I grew up watching Disney. A lot of Disney.
If there’s one Disney-esque trait we all love to hate, as we grow older, it has to be the ending.
Prince Charming saving Cinderalla type of endings, and they both lived happily ever after.
But wait, aren’t we all waiting for a Prince Charming?
On Tuesday, I woke up and I had an epiphany. I said to myself “enough.”
It started like a small whisper in my head but the longer I said it, the louder it got. Because I was actually angry, and here is why.
A few weeks ago, I got inspired and wrote a manuscript for a picture book. Then, I sent it along to a children's books publisher who just happened to open for submissions at the time. They said, “you will hear from us by February 15th. If you don’t, that means we aren’t interested in your work.”
I submitted on January 29, so I thought it would be a short wait. For those three weeks, I checked my email obsessively every hour and I spent every spare minute daydreaming about how the book advance would cancel out all my financial worries.
Coincidentally, while I was ‘waiting’ for that to happen, I got an email from my bank. They said I had qualified for their monthly one million naira draw and I would get a phone call on February 11 if I won.
Cue the double waiting.
At the same time, I was in the middle of a business negotiation that looked like it was headed in a favorable direction. I drew up a proposal and sent it to the client for the green light.
Cue the triple waiting.
Here is the summary of what happened.
The publisher did not send me an email by February 15
My bank did not call me on February 11
My business call got rescheduled, then I missed it (because I ran out of data last minute) and I haven’t heard from that client since.
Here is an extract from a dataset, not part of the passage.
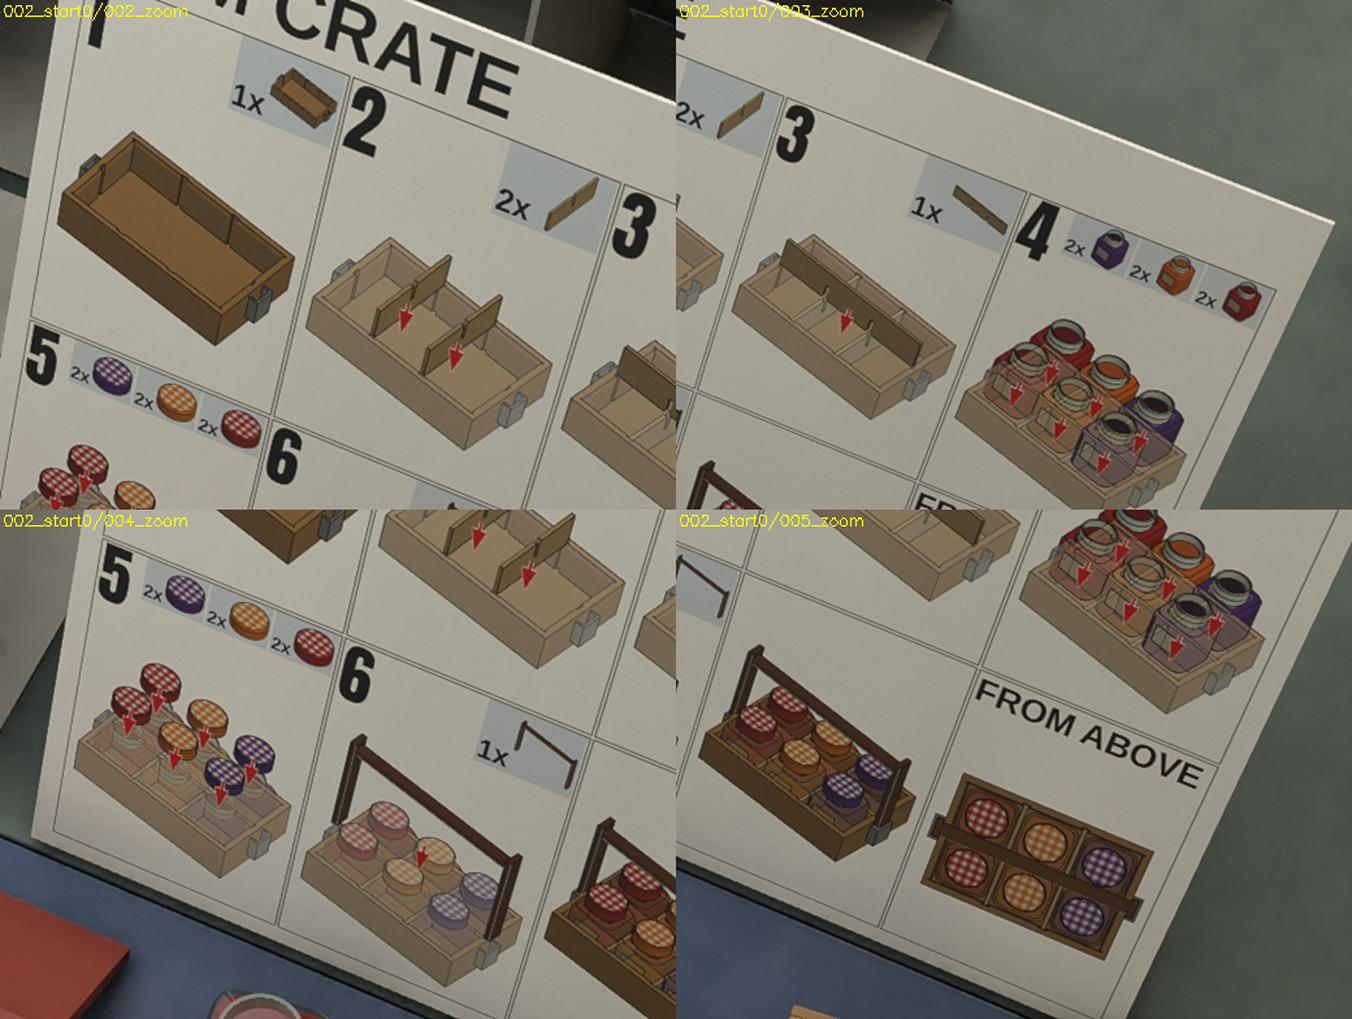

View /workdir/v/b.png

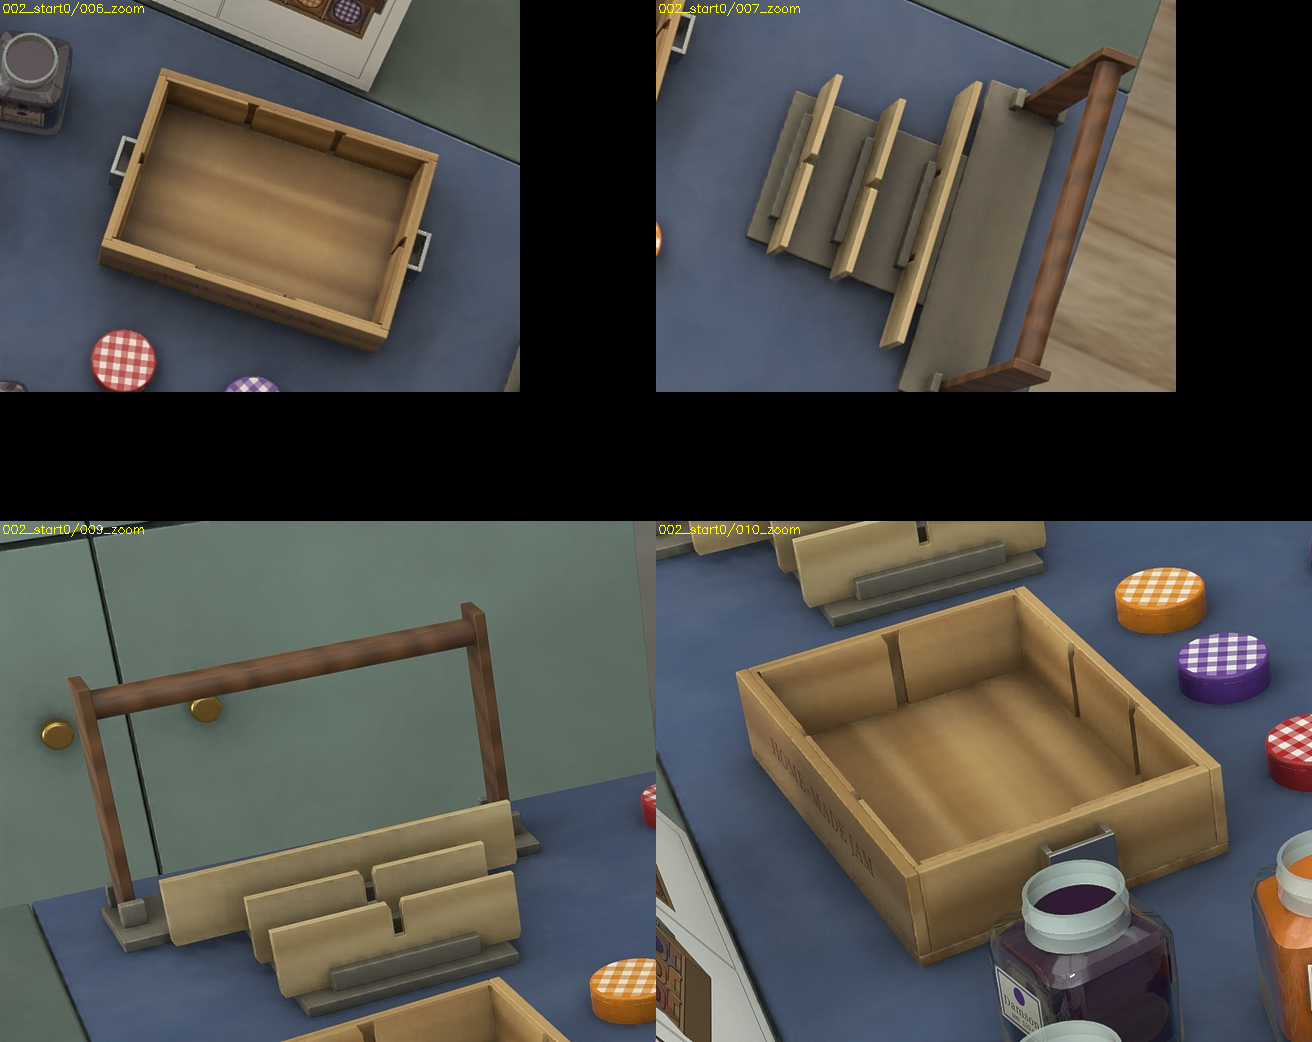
So on Tuesday, I was very very mad.
I was raving mad at myself for playing the pawn for so long, waiting for some magical hand to come and turn my life around, for something to fall in my lap and make everything okay.
That’s the shit we all do.
We wait for someone to climb the castle walls and open the door, someone to come riding through the woods and kiss us awake, the Prince Charming of a new job, a new relationship, a new apartment, a new car.
All that energy I had spent looking for external validation, I could have used on myself. I was so attached to the notion of something happening for me that I missed the most important part.
I make things happen. I don’t have to wait for a key when I can just open the damm door myself.
I’m kinda glad all of that went down because now I see my power. I heard 2022 is the year of the Water-Tiger. This is it; go time
I’m going to sign off with something I saw on Instagram.
If you see the picture of everything you want, it means you can have it. GO GET IT.